Tahun 2018 telah berlalu dengan
proposal penelitian yang siap "dijajakan" dan sejak tengah taun 2018 itu, nawaitu untuk ngangsu kawruh kembali thukul
ngremboko semakin liar menjadi-jadi.
![]() |
graphic were retrieved from http://bleach.wikia.com/wiki/Soul_King_Palace |
Awal 2019 dimulai dengan gresek informasi beasiswa lagi, dan tidak bisa idealis juga sih harus pergi kemana.
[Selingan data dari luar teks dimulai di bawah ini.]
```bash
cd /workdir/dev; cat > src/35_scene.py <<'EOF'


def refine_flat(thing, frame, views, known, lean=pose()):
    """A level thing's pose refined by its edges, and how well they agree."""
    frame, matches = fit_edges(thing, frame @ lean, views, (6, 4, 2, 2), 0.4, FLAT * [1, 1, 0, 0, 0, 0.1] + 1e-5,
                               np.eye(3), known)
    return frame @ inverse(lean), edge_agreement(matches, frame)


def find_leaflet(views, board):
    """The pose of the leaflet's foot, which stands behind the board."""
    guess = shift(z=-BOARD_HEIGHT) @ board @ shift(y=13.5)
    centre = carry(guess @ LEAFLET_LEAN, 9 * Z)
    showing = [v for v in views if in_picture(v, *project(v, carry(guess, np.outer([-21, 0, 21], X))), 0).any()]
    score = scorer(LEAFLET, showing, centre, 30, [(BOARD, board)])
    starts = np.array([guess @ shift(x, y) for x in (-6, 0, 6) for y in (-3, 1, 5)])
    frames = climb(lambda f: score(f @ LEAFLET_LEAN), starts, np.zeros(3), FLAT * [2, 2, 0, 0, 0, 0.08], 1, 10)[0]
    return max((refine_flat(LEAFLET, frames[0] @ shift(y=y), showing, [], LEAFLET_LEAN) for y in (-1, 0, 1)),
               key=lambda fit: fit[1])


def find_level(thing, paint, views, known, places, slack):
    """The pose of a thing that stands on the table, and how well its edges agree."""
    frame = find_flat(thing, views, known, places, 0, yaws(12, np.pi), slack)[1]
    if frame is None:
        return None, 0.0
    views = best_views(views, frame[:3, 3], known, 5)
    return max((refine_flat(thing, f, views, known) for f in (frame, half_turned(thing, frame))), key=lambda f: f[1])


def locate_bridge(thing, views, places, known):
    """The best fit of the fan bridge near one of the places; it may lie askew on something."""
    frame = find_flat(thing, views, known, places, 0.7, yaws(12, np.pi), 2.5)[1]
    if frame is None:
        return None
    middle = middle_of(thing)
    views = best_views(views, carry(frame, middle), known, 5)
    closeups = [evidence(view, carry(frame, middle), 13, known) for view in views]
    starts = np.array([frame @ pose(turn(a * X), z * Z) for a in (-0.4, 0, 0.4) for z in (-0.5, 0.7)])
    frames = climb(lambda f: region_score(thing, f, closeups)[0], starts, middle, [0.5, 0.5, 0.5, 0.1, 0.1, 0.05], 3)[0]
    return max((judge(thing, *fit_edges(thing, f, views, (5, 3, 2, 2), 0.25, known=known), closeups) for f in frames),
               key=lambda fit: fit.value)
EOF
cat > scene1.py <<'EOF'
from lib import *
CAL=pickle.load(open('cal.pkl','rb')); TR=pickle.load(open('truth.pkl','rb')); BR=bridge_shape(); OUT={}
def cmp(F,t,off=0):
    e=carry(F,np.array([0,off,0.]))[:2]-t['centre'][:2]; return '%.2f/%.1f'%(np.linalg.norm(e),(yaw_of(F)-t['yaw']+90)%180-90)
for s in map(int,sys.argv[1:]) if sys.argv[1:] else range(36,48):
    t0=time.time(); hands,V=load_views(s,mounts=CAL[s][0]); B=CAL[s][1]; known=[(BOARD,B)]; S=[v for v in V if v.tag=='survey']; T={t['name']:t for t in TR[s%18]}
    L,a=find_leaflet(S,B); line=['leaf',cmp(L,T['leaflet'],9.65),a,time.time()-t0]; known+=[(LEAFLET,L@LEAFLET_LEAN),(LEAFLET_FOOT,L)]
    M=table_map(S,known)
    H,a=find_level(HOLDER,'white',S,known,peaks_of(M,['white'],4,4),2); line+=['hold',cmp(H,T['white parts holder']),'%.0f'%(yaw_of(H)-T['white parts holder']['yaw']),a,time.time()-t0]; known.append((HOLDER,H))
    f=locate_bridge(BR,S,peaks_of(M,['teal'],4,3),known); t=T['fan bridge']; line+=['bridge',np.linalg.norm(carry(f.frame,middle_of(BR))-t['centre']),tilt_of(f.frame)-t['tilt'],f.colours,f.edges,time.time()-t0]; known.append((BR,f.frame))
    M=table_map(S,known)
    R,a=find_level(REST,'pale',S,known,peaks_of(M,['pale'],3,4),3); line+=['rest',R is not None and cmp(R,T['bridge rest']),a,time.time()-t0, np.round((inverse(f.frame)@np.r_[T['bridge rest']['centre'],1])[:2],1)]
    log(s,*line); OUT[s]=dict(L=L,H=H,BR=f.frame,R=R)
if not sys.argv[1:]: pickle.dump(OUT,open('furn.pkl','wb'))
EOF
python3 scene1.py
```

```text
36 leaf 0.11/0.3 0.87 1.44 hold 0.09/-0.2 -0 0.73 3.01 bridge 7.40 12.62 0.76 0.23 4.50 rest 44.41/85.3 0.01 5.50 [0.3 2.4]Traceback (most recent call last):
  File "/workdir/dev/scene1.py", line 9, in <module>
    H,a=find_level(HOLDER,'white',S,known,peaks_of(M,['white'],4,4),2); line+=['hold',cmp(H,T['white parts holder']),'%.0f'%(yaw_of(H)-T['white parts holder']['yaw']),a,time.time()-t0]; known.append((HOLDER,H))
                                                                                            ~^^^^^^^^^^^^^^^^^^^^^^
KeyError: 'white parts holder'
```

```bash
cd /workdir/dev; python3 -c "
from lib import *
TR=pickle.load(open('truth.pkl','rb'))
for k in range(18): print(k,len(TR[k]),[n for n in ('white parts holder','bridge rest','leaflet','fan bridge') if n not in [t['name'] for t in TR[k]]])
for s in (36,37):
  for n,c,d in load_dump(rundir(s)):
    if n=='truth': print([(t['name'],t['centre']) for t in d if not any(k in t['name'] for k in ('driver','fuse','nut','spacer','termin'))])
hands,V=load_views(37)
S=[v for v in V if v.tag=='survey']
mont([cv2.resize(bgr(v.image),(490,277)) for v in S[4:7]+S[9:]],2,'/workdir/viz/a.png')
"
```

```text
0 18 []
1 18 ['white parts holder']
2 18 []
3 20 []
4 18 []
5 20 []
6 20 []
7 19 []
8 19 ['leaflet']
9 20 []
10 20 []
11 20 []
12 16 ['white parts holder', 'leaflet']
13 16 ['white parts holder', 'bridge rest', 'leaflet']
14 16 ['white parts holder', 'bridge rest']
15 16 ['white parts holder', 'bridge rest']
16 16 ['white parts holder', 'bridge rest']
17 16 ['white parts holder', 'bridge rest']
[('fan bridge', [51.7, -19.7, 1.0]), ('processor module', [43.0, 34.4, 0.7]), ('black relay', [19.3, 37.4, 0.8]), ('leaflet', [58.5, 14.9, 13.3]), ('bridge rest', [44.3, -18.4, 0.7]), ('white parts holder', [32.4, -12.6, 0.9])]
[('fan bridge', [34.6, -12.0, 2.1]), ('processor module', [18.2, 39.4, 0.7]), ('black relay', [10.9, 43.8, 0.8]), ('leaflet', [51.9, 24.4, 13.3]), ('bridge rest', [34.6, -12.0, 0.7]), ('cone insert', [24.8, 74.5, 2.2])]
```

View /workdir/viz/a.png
Pokoke ngendi sing ono kesempatan hajar aja bleeh!. Maka jadilah, project pertama mengajukan lamaran ke AMINEF biar bisa ke Amrik via skema beasiswa bernama Fulbright, sambil lalu memproses aplikasi ke Canada. Di tahun 2008 lalu sebenernya ingsun sudah pernah jadi candidate di Fulbright juga tetapi pada program bernama Community College Initiative Program dan berakhir dengan tak balekno kesempatan itu karena ingsun memutuskan ambil program S1 di Sala waktu itu (2009-2011). Long story short, setelah tiga tahun balik dari Australia, muncul lagi keinginan untuk upgrade ke jenjang doktoral karena tuntutan pekerjaan dan sepertinya lucu juga sih untuk memfokuskan karier menjadi peneliti. Harapannya sih bisa memberikan sumbangsih lebih ke peradaban dengan menjadi peneliti nantinya.
Ada terdapat banyak pilihan untuk
mewujudkan harapan ini, sebagaimana banyak terdapat kesempatan untuk masuk via
berbagai macam skema beasiswa baik dari luar negeri ataupun dalam negeri. LPDP
misalnya, skema ini adalah beasiswa ngejreng
dari pemerintah Indonesia untuk siapun anak bangsa yang memiliki cita-cita luhur memajukan negara tercinta ini. Anyway,
kesempatan pertama ingsun mbaleni lagi
cerita lama, Si Fulbright. Semua kelengkapan administrasi sudah dipersiapkan
dari tengah bulan Desember 2018 lalu dan rencanane tengah Januari 2019 ini akan
ingsun submit.
Sembari menyiapkan ubo rampen berkas lamaran ke AMINEF, ada
pergolakan batin untuk maju atau mandeg
saja ditempat. Greget maju karena
IELTS masih sama skornya seperti saat lulus dari Australia dulu dan ini
biasanya penting untuk proses seleksi, serta pengalaman riset yang kethoke patut untuk disugohke ndayoh. Tapi yo
embuh dink, wong kayak gini
kadang mergo ingsun aja yang terlalu
pede dengan garapan dhewek. Terus disaat yang bersamaan ngedap atau sangsi juga, ora pede karena GPA atau IPK dari gelar master yang lebih mirip aib
keluarga itu, memalukan. Hal ini bisa jadi central issue untuk
dipertimbangkan bakal digagas opo enggake aplikasi kita nantinya. Plus, jaman
mbiyene ingsun pernah memutuskan tidak meneruskan proses seleksi CCIP sampai
tahap interview di tahun 2008 karena memilih untuk kuliah S1 di Surakarta dulu.
Kiro-kiro aku di-blacklist pora yo karo Fulbright? ah
embuhlah, pokoke submit ae disit,
yen atene jodo lan rejeki lak yo ora kate
mblirit or vice versa. Lagipula, it
is never wrong to fail but what get you wrong is when you never try, lak yo ngono to lurr?.